Wednesday, November 30, 2005  

  • Yesterday I had that day that is apparently not uncommon among long-time ABDs -- the day when a new round of committee feedback unearths every doubt and insecurity one has about the project. I spent most of the evening wallowing in self-pity and daydreaming about a new life doing anything other than working on this damn dissertation. The experience was -- how shall I put this? -- unpleasant.

  • While watching an old episode of The West Wing on Bravo the other night, I was totally creeped out by a "CNBC Entertainment News Break." The top stories were something like: "Harry Potter is champion at the box office," "Microsoft is betting big on the X-Box 360," and "Madonna reinvents herself once again with new album." I guess this is what they call "synergy," right? I don't expect much from cable "news," but I guess I had assumed that it would at least try to disguise its main function: shilling for the parent company's merchandise.

  • My friend Paul Harrill has started a blog called Self-Reliant Filmmaking:

The purpose of this weblog is to talk about and to encourage the practice of making high-quality films at a low-cost and/or with small-labor systems. A good term for this practice is "Self-Reliant Filmmaking."

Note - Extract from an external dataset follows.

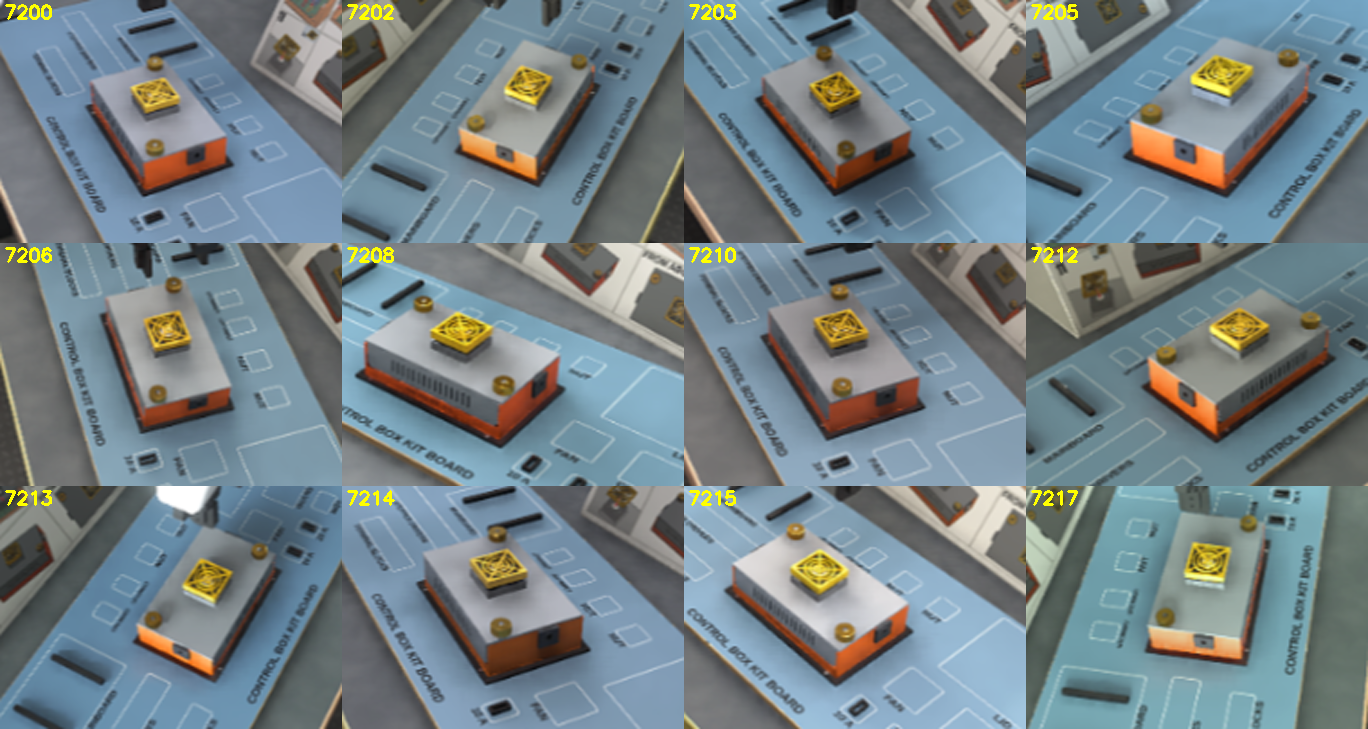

  • I doubt I'll ever get to actually see the film, but I really love the closing lines of Rosenbaum's review of Jean Renoir, the Boss: The Direction of Actor:

I suspect one reason French TV refused to show "The Direction of Actors" in the mid-60s is the same reason it refused to show Out 1 a few years later -- its style and attitude, especially its radical humanism. This film takes the position that anything a good actor says or does is automatically interesting -- the same position that helped create Boudu in 1932 and Out 1 in 1971. Whether or not one agrees with that position, it's a privilege to look through the eyes of someone who does.

  • If the Internet were on fire, and I could run in and save only one item, it would probably be Slacktivist's Left Behind series. He's reading the book so we don't have to.

  • I've never been to Las Vegas, but I've always imagined it looking and feeling much liked Ed's description.

  • I'm reading Joan Didion's The Year of Magical Thinking. The book is a description of my life since January 2004.